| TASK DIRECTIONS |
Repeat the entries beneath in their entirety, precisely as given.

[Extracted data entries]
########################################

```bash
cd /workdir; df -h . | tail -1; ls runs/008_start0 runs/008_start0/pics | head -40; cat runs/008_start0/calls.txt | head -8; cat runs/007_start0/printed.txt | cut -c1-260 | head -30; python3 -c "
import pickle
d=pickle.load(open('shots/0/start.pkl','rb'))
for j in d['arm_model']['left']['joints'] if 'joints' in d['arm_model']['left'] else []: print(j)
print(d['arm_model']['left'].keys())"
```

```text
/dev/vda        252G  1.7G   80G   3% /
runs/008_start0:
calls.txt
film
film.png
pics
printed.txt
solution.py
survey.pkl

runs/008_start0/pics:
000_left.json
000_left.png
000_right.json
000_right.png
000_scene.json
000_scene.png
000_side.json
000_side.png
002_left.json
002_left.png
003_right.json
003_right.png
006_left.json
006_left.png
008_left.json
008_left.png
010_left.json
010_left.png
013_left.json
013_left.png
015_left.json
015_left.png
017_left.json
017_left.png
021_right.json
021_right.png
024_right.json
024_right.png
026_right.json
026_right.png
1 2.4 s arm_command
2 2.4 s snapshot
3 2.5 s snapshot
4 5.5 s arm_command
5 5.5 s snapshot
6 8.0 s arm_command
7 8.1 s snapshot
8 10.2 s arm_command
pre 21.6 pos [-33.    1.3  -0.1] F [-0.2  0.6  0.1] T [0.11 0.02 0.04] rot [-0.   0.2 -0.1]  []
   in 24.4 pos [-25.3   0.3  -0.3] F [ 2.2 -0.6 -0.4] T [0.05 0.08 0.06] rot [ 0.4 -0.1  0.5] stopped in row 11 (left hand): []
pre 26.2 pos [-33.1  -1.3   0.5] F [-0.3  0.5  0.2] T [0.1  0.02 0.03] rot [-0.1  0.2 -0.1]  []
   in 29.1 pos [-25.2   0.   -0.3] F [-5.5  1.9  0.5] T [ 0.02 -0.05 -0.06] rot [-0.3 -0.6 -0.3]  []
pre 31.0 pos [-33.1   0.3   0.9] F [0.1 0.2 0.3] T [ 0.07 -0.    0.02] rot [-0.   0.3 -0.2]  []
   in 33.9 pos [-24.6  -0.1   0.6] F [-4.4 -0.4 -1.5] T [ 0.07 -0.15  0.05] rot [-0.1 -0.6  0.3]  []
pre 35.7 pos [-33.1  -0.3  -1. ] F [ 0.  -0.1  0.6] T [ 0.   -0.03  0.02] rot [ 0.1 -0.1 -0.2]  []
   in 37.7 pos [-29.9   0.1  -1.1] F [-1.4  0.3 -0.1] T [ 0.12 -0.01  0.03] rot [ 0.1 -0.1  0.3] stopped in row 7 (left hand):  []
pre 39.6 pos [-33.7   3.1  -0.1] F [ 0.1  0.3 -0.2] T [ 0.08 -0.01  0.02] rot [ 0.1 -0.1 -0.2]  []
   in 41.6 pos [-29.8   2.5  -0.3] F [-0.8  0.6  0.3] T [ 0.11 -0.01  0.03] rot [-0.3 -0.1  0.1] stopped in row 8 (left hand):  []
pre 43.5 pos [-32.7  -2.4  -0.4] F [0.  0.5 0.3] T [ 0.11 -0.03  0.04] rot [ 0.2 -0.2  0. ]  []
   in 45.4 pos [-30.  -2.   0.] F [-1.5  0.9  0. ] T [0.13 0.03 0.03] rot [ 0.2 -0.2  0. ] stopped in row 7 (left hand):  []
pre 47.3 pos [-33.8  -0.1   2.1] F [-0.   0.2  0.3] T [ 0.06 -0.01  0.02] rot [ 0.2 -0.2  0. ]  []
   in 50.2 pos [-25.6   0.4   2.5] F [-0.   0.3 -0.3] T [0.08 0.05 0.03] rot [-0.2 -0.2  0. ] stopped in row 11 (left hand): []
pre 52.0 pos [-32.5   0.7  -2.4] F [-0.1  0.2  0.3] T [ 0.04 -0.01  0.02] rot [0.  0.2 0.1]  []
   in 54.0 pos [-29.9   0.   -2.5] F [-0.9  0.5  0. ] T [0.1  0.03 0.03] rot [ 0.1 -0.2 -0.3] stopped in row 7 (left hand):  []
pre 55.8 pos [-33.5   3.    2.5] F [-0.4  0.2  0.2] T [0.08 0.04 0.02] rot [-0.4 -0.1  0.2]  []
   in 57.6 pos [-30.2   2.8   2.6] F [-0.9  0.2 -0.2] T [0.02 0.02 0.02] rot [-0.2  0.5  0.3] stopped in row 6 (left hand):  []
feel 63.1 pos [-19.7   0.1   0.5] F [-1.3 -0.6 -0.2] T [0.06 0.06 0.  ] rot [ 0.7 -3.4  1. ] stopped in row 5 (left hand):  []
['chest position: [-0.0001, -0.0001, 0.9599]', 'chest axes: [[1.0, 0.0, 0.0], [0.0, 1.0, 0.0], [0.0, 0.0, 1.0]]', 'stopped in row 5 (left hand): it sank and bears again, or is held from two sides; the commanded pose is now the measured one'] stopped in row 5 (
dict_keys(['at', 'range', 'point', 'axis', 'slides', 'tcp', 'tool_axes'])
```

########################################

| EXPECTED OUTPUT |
```bash
cd /workdir; df -h . | tail -1; ls runs/008_start0 runs/008_start0/pics | head -40; cat runs/008_start0/calls.txt | head -8; cat runs/007_start0/printed.txt | cut -c1-260 | head -30; python3 -c "
import pickle
d=pickle.load(open('shots/0/start.pkl','rb'))
for j in d['arm_model']['left']['joints'] if 'joints' in d['arm_model']['left'] else []: print(j)
print(d['arm_model']['left'].keys())"
```

```text
/dev/vda        252G  1.7G   80G   3% /
runs/008_start0:
calls.txt
film
film.png
pics
printed.txt
solution.py
survey.pkl

runs/008_start0/pics:
000_left.json
000_left.png
000_right.json
000_right.png
000_scene.json
000_scene.png
000_side.json
000_side.png
002_left.json
002_left.png
003_right.json
003_right.png
006_left.json
006_left.png
008_left.json
008_left.png
010_left.json
010_left.png
013_left.json
013_left.png
015_left.json
015_left.png
017_left.json
017_left.png
021_right.json
021_right.png
024_right.json
024_right.png
026_right.json
026_right.png
1 2.4 s arm_command
2 2.4 s snapshot
3 2.5 s snapshot
4 5.5 s arm_command
5 5.5 s snapshot
6 8.0 s arm_command
7 8.1 s snapshot
8 10.2 s arm_command
pre 21.6 pos [-33.    1.3  -0.1] F [-0.2  0.6  0.1] T [0.11 0.02 0.04] rot [-0.   0.2 -0.1]  []
   in 24.4 pos [-25.3   0.3  -0.3] F [ 2.2 -0.6 -0.4] T [0.05 0.08 0.06] rot [ 0.4 -0.1  0.5] stopped in row 11 (left hand): []
pre 26.2 pos [-33.1  -1.3   0.5] F [-0.3  0.5  0.2] T [0.1  0.02 0.03] rot [-0.1  0.2 -0.1]  []
   in 29.1 pos [-25.2   0.   -0.3] F [-5.5  1.9  0.5] T [ 0.02 -0.05 -0.06] rot [-0.3 -0.6 -0.3]  []
pre 31.0 pos [-33.1   0.3   0.9] F [0.1 0.2 0.3] T [ 0.07 -0.    0.02] rot [-0.   0.3 -0.2]  []
   in 33.9 pos [-24.6  -0.1   0.6] F [-4.4 -0.4 -1.5] T [ 0.07 -0.15  0.05] rot [-0.1 -0.6  0.3]  []
pre 35.7 pos [-33.1  -0.3  -1. ] F [ 0.  -0.1  0.6] T [ 0.   -0.03  0.02] rot [ 0.1 -0.1 -0.2]  []
   in 37.7 pos [-29.9   0.1  -1.1] F [-1.4  0.3 -0.1] T [ 0.12 -0.01  0.03] rot [ 0.1 -0.1  0.3] stopped in row 7 (left hand):  []
pre 39.6 pos [-33.7   3.1  -0.1] F [ 0.1  0.3 -0.2] T [ 0.08 -0.01  0.02] rot [ 0.1 -0.1 -0.2]  []
   in 41.6 pos [-29.8   2.5  -0.3] F [-0.8  0.6  0.3] T [ 0.11 -0.01  0.03] rot [-0.3 -0.1  0.1] stopped in row 8 (left hand):  []
pre 43.5 pos [-32.7  -2.4  -0.4] F [0.  0.5 0.3] T [ 0.11 -0.03  0.04] rot [ 0.2 -0.2  0. ]  []
   in 45.4 pos [-30.  -2.   0.] F [-1.5  0.9  0. ] T [0.13 0.03 0.03] rot [ 0.2 -0.2  0. ] stopped in row 7 (left hand):  []
pre 47.3 pos [-33.8  -0.1   2.1] F [-0.   0.2  0.3] T [ 0.06 -0.01  0.02] rot [ 0.2 -0.2  0. ]  []
   in 50.2 pos [-25.6   0.4   2.5] F [-0.   0.3 -0.3] T [0.08 0.05 0.03] rot [-0.2 -0.2  0. ] stopped in row 11 (left hand): []
pre 52.0 pos [-32.5   0.7  -2.4] F [-0.1  0.2  0.3] T [ 0.04 -0.01  0.02] rot [0.  0.2 0.1]  []
   in 54.0 pos [-29.9   0.   -2.5] F [-0.9  0.5  0. ] T [0.1  0.03 0.03] rot [ 0.1 -0.2 -0.3] stopped in row 7 (left hand):  []
pre 55.8 pos [-33.5   3.    2.5] F [-0.4  0.2  0.2] T [0.08 0.04 0.02] rot [-0.4 -0.1  0.2]  []
   in 57.6 pos [-30.2   2.8   2.6] F [-0.9  0.2 -0.2] T [0.02 0.02 0.02] rot [-0.2  0.5  0.3] stopped in row 6 (left hand):  []
feel 63.1 pos [-19.7   0.1   0.5] F [-1.3 -0.6 -0.2] T [0.06 0.06 0.  ] rot [ 0.7 -3.4  1. ] stopped in row 5 (left hand):  []
['chest position: [-0.0001, -0.0001, 0.9599]', 'chest axes: [[1.0, 0.0, 0.0], [0.0, 1.0, 0.0], [0.0, 0.0, 1.0]]', 'stopped in row 5 (left hand): it sank and bears again, or is held from two sides; the commanded pose is now the measured one'] stopped in row 5 (
dict_keys(['at', 'range', 'point', 'axis', 'slides', 'tcp', 'tool_axes'])
```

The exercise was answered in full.